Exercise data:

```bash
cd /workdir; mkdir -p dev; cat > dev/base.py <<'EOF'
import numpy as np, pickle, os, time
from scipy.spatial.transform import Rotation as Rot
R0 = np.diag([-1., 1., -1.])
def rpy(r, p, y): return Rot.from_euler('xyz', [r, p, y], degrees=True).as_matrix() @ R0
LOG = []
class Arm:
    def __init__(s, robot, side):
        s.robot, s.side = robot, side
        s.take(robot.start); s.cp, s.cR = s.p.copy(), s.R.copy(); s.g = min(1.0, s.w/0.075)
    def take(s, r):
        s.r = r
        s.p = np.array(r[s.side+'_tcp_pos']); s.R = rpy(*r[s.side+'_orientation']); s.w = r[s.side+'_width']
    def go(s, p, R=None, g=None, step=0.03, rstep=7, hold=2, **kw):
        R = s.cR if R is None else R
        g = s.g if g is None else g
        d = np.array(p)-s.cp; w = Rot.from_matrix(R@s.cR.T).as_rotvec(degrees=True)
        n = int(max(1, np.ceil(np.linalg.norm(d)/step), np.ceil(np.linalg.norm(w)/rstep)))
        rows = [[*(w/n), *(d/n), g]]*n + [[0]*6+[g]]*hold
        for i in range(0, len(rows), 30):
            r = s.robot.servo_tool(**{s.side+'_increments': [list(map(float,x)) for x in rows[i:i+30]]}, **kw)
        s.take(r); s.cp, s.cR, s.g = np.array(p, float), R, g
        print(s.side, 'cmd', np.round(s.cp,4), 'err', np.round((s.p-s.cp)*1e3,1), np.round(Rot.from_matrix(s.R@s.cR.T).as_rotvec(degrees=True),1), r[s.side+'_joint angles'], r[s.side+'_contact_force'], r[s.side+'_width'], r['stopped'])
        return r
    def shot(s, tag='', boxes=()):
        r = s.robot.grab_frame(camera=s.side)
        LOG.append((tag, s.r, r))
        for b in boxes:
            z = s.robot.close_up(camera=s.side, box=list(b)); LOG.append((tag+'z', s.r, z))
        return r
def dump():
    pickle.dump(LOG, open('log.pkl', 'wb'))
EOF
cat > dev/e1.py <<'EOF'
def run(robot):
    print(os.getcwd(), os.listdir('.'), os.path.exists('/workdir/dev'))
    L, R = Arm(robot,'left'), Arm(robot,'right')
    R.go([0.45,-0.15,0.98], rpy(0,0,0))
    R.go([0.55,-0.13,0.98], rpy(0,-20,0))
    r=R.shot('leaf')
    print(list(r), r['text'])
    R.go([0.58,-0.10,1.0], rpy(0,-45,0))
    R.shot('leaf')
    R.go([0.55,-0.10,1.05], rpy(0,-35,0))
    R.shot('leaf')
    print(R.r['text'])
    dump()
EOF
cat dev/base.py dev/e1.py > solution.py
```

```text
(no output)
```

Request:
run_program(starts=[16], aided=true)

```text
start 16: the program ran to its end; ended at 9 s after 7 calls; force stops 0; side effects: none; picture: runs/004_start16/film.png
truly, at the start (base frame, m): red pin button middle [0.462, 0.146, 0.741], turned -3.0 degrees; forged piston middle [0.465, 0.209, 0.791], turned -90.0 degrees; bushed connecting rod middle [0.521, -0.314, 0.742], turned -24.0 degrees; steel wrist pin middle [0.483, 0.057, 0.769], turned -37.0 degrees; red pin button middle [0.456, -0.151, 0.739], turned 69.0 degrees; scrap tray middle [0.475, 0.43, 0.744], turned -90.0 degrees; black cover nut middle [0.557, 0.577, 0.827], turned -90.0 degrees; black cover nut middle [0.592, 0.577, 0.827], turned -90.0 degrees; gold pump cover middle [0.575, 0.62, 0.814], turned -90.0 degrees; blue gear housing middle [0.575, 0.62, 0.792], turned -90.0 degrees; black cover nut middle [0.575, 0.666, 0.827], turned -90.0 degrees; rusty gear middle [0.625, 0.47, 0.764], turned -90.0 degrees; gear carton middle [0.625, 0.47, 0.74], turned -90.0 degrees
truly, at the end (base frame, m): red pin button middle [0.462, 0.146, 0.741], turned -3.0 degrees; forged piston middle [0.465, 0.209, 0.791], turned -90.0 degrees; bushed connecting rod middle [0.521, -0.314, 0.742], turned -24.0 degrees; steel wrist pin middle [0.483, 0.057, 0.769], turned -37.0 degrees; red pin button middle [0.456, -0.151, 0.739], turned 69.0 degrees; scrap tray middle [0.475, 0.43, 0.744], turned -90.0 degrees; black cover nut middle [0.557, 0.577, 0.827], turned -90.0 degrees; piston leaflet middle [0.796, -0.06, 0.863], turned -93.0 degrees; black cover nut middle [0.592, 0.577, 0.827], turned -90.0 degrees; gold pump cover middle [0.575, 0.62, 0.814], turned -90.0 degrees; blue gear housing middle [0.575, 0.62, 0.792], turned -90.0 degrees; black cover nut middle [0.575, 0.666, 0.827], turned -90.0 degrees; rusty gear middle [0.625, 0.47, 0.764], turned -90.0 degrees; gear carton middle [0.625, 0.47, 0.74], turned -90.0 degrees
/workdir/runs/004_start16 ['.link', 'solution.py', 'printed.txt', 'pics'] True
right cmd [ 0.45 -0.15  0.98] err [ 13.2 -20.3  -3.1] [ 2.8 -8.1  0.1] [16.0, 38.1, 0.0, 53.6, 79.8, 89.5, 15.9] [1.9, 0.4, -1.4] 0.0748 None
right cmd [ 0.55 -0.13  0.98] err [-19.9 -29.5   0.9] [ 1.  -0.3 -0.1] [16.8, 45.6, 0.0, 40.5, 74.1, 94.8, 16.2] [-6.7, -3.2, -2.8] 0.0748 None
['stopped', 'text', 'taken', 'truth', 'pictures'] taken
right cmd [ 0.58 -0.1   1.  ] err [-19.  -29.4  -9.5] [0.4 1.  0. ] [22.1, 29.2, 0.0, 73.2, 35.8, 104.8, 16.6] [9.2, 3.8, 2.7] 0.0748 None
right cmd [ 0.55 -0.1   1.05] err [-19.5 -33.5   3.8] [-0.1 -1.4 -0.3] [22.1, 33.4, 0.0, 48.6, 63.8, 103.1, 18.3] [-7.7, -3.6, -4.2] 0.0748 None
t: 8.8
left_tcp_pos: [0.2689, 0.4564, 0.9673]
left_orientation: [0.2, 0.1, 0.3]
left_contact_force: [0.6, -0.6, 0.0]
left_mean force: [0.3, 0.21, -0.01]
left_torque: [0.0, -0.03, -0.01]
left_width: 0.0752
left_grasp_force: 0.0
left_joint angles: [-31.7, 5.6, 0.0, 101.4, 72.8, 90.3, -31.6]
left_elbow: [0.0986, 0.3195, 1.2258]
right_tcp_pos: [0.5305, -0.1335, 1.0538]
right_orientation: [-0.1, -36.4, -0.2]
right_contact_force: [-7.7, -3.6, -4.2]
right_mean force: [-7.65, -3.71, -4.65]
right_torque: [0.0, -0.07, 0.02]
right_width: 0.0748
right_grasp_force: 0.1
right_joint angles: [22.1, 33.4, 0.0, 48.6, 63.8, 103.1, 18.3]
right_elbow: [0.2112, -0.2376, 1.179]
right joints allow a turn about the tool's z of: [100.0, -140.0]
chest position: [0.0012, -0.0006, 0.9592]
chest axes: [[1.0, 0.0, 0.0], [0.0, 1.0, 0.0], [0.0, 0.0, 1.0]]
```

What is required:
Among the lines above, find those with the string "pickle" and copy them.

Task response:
import numpy as np, pickle, os, time
    pickle.dump(LOG, open('log.pkl', 'wb'))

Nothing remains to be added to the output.